For many, the experience represents that simple tick of the box that says it’s Berlin, so we’ll get a selfie at the Wall. Yet amongst all that, and the endless procession of graffiti artists working their paint along its remains above the giant flea market nearby, there are vivid indications of the pain that the wall still represents. Some are plainly visiting in pilgrimage, with silent tears, their fingers tracing a name here or detail there along the memorial.

Within the living memory of most of us, people died attempting the simple act of crossing east to west. Researchers estimate at least 138 people died from gunfire at the hands of East German guards between 1961 and 1989. They included a one-year-old child and an 80-year-old woman. Photos of the dead at the official memorial include children of six, 10 and 11. Such barbarism went on in a city notorious already as the lair of one of the world’s most evil regimes before 1945. Even after the Nazis, it is hard to imagine the mentality behind machine-gunning an infant.

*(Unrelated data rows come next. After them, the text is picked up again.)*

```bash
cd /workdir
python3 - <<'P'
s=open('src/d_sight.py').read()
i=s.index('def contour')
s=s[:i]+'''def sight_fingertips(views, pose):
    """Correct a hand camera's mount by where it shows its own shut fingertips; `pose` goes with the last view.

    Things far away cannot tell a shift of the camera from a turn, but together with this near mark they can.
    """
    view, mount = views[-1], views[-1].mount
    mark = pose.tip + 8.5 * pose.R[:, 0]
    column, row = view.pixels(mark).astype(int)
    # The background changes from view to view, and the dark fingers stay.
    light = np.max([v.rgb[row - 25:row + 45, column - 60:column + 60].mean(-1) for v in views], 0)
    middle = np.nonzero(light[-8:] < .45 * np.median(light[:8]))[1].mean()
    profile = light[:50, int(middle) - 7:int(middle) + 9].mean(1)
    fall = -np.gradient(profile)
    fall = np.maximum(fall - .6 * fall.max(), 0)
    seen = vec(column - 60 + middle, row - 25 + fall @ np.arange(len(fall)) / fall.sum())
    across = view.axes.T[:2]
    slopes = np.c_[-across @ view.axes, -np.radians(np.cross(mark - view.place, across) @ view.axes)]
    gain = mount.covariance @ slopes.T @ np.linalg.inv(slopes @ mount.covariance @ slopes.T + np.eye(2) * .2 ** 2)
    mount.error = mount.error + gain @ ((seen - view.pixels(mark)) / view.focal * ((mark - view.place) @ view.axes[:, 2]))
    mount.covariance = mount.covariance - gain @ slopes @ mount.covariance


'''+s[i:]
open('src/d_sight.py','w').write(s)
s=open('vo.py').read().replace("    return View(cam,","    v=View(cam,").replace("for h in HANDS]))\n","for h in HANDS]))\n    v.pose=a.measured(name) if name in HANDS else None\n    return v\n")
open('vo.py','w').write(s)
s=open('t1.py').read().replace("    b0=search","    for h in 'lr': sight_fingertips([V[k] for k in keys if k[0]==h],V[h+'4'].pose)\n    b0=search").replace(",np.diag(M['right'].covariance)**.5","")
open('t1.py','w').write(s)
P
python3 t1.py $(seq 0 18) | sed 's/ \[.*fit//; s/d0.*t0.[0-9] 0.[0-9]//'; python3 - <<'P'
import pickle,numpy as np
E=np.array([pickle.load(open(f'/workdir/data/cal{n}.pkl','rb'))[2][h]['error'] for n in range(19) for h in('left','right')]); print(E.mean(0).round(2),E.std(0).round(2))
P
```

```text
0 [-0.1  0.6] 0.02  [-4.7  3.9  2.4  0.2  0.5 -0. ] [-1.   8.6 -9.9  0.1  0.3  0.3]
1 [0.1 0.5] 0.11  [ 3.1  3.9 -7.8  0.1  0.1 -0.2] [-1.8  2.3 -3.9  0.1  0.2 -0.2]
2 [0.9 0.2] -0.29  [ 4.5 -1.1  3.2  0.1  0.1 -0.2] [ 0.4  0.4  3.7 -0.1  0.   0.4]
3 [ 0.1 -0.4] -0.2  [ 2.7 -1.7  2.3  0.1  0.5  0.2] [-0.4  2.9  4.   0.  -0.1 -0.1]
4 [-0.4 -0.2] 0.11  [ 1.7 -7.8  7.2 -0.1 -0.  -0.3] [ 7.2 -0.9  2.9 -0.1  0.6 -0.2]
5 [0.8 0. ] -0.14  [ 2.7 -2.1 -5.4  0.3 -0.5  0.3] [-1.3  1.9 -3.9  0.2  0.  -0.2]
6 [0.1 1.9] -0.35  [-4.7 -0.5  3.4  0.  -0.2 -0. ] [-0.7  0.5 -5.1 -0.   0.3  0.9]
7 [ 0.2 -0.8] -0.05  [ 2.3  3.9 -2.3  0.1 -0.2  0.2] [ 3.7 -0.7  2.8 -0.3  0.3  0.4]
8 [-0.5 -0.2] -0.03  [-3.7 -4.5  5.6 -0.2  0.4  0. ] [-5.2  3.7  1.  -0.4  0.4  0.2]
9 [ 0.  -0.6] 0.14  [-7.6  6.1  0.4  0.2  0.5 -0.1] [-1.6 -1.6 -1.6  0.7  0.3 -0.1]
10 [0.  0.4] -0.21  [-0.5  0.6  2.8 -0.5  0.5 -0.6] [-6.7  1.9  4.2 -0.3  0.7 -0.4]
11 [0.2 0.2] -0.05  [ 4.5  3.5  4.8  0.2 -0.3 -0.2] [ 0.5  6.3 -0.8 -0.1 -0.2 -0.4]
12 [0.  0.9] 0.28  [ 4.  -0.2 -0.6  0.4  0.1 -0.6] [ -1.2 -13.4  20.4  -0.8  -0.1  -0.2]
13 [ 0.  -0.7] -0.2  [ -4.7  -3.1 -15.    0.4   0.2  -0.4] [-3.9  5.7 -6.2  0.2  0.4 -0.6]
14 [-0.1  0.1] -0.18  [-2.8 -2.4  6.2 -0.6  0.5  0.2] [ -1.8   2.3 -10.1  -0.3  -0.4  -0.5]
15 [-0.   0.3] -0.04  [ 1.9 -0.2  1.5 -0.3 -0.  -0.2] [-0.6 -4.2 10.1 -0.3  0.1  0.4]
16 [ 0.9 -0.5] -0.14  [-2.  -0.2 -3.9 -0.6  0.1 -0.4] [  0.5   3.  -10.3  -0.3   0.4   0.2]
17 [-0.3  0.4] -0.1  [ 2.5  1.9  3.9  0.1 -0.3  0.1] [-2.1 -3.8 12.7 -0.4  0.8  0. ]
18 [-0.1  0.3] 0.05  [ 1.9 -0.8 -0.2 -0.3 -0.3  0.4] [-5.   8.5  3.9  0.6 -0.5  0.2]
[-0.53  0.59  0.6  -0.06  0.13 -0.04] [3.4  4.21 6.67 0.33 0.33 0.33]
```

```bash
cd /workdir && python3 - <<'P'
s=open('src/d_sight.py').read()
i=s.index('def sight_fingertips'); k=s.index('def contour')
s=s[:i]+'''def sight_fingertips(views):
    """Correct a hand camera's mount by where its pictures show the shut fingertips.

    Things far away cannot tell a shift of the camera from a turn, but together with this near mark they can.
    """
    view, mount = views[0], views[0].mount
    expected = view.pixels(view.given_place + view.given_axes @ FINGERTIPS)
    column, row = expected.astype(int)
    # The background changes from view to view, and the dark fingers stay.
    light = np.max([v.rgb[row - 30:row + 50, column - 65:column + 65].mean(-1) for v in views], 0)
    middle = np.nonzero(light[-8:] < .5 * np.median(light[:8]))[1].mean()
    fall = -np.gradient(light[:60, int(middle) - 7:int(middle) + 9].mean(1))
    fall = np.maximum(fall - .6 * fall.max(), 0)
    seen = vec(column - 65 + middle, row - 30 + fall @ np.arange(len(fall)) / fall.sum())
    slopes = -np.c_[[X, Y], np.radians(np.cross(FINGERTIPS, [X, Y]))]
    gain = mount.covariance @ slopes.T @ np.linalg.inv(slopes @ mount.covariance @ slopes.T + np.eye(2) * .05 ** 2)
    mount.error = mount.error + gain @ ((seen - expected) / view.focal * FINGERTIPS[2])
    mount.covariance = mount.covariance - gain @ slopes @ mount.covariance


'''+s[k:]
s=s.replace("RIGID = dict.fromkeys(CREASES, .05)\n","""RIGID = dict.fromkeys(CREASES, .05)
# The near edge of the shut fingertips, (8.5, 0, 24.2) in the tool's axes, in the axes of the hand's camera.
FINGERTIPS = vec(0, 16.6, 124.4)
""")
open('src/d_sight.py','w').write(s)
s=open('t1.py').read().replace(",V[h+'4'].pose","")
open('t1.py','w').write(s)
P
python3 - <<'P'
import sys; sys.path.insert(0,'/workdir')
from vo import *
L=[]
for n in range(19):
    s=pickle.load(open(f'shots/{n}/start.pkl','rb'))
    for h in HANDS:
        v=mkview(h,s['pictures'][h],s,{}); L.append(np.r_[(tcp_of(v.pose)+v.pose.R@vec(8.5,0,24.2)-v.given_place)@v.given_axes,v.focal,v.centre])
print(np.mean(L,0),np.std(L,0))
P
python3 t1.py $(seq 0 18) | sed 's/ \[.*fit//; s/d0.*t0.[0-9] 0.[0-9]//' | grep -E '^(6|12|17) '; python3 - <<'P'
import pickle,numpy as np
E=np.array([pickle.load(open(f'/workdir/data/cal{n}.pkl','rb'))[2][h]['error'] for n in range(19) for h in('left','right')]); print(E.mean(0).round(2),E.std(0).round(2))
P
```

Berlin is a magical city today, the re-born capital of unified Germany, and a tourist destination for stag parties and city breaks. An expatriate British population is growing in hipster-trendy areas like Kreuzberg and Neukolln, often creative people attracted by the city’s comparatively cheap living and easy accessibility. The Spanish are here in numbers, attracted by the availability of work. If we measured economic progress by the number of cranes in the sky then Berlin is indeed bustling, if not quite booming.

It is remarkable Berlin can experience such rebirth after a century of horror, dictatorship, catastrophic bombing, humiliating defeat and political division. It has done so whilst facing up to its history, not least by ensuring that while much of the physical 140km of Wall is gone, its footprint is commemorated and marked – literally – in the ground.

The grinding logic of mutually assured destruction kept Europe’s differences in check for decades after 1945. Known officially as the “Anti-Fascist Protective Wall”, but in fact thrown up to stem a “brain drain” that had seen more than three million people flee to the West, the Wall served its dismal purpose, albeit one that represented a failure to manage peace in harmony.

Twenty seven years since its collapse, Europe faces great economic and political tests. Refugees wait at its borders, fleeing war and poverty. To the east, a newly-combative Russia bristles at what it sees as Western interference in some of its former client states, and is suspected of seeking to disrupt the European Union itself.

These are testing times. The prospect of a Brexit vote in June’s UK referendum makes continental Europeans more nervous. The European membership debate has spilled from Tory salons into the pubs and TV studios of ordinary Britain. Viewed from the Wall, this referendum seems supercilious and petty. Europeans want a partner, not a semi-detached fairweather friend.